The Oxford Companion to Spirits and Cocktails

Milk & Honey


Milk & Honey was a pioneering cocktail bar, opened by Sasha Petraske (1973–2015) in an unassuming space on Eldridge Street in the Lower East Side of New York City on New Year’s Eve in 1999. Out of consideration for his neighbors and landlord, who lived in the building and rented the space to him for $800 with the understanding he’d keep the bar quiet, Petraske decorated the front window like a tailor shop, and operated with a reservations-only policy that employed a constantly changing phone number to discourage a scene from developing within and a noisy line outside of the bar.

At a time when celebrity-studded boîtes such as Lot 61, Bowery Bar, and Asia de Cuba were garnering all the headlines in the New York City media, Petraske and his nattily dressed staff eschewed bottle service, fruit-flavored martinis, and DJs in favor of classic cocktails shaken and stirred to a jazz soundtrack. Anachronistic in both style and substance, Milk & Honey operated with posted rules prohibiting name- dropping, shouting, unwanted advances upon women, and a handful of other unchivalrous behaviors common in bars of the time. A business card with the phone number was given to patrons by staff members, who carefully vetted the clientele based on their willingness to abide by the bar’s ethos.

Each and every bartender split time behind the bar and on the floor as hosts and servers. Longtime employees who went on to open other bars with him include Joseph Schwartz, Richard Boccato, Christy Pope, Chad Solomon, Eric Alperin, Mike Madrusan, Lucinda Sterling, and T. J. Siegal.

In 2013, Petraske moved the venue uptown to 30 East Twenty-Third Street, turning the old space over to longtime bartenders Sam Ross and Michael McIlroy, who reopened it as Attaboy. The uptown location was more than twice the size and operated without the reservation policy and rules related to maintaining the peace in a residential neighborhood, making the new space feel more like a bar then a temple.

Milk & Honey will always be credited as the first of the modern speakeasies that sparked the modern cocktail renaissance, but Petraske never intended it to be labeled as such. See cocktail renaissance. He cited a hidden Japanese cocktail lounge near Astor Place in the East Village called Angels’ Share as his inspiration for Milk & Honey, which closed for good on Twenty-Third Street in 2014, when the sale of the building voided his lease. A second, equally influential location opened in London in 2002 under Petraske’s creative direction by Jonathan Downey of Match Bar Group; it fell victim to the Covid-19 pandemic and closed in 2020.
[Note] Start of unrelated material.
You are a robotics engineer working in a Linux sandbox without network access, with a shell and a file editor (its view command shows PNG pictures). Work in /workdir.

Milk & Honey’s legacy includes the creation of many modern cocktail classics, including the Red Hook, Silver Lining, Greenpoint, East Side, Penicillin, Paper Plane, and Gold Rush.

See DeGroff, Dale; Petraske, Sasha; and speakeasy (new).

Chaplin, Julia. “Buzz Off: Secret Bars That Spurn Hype.” New York Times, May 7, 2000. http://www.nytimes.com/2000/05/07/style/buzz-off-secret-bars-that-spurn-hype.html (accessed February 19, 2021).

Merwin, Hugh. “‘He Didn’t Follow Trends’: How Sasha Petraske Reinvented Cocktail Culture and Created a New Bartending Community.” Grub Street, August 24, 2015. http://www.grubstreet.com/2015/08/sasha-petraske-obit.html (accessed February 19, 2021).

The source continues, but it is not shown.